Delighted aquarists at Hastings Blue Reef Aquarium are celebrating the birth of nine rare phantasmal poison frog tadpoles – believed to be one of the most toxic amphibians on the planet.

The World Conservation Union considers the phantasmal poison frog to be ‘Endangered’, which means that it faces a very high risk of extinction in the wild.

The species is now thought to survive in only seven sites on mountains in parts of Ecuador.

As well as the nine tadpoles, staff are hopeful many more will start hatching out in the coming weeks.
Blue Reef Aquarium’s Lauren Winstanley said: “The phantasmal frog has a complicated lifecycle which is tricky to successfully replicate in captivity.

“The females lay dozens of eggs on to a leaf. These are then fertilised by the male who guards the eggs for up to two weeks until the developing tadpoles begin to wriggle free of their jelly-like egg cases. Once fully emerged he pulls them onto his back and carries them to a nearby pond or puddle.

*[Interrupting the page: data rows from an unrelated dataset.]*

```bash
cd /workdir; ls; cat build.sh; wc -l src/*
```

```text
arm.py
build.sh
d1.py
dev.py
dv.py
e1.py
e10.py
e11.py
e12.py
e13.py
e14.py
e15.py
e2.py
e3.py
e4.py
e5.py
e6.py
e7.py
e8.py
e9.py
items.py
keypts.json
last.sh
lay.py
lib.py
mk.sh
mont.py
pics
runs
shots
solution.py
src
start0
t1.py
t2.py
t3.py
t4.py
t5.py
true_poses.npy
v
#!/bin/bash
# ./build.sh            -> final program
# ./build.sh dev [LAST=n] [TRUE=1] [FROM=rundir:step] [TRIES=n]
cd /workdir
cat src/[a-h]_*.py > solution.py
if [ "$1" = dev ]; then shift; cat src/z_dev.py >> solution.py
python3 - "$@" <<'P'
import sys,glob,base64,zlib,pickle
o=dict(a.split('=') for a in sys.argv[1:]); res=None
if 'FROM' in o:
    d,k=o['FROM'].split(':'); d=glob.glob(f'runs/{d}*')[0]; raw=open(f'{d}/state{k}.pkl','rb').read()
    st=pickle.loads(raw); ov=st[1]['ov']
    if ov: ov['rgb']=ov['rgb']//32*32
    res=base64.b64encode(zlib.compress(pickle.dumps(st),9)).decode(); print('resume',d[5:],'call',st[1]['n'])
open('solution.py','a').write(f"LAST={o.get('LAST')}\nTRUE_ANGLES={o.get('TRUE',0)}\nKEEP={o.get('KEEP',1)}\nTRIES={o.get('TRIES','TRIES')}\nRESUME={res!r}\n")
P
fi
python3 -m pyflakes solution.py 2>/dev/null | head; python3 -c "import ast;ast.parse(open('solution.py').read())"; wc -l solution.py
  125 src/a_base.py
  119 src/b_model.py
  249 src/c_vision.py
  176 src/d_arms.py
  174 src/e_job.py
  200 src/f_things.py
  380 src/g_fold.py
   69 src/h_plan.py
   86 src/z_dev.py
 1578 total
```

“The tadpoles will take up to two months to develop into tiny replicas of their parents; first growing their back legs, then their front legs and finally reabsorbing their tail, before finally leaving their fully aquatic life behind them.

“We use a special tadpole diet, which includes oak leaves, algae and fish flakes, to feed them and ensure they get the correct balance of nutrition and vitamins which will enable them to fully metamorphose into adults,” she added.

Like other species of poison dart frog it is thought the phantasmals develop their toxicity as a result of their diet which includes small insects.

Scientists have discovered that an extract from the skin of the phantasmal poison frog Epipedrobates tricolor can block pain 200 times more effectively than morphine, and without addiction and other serious side effects.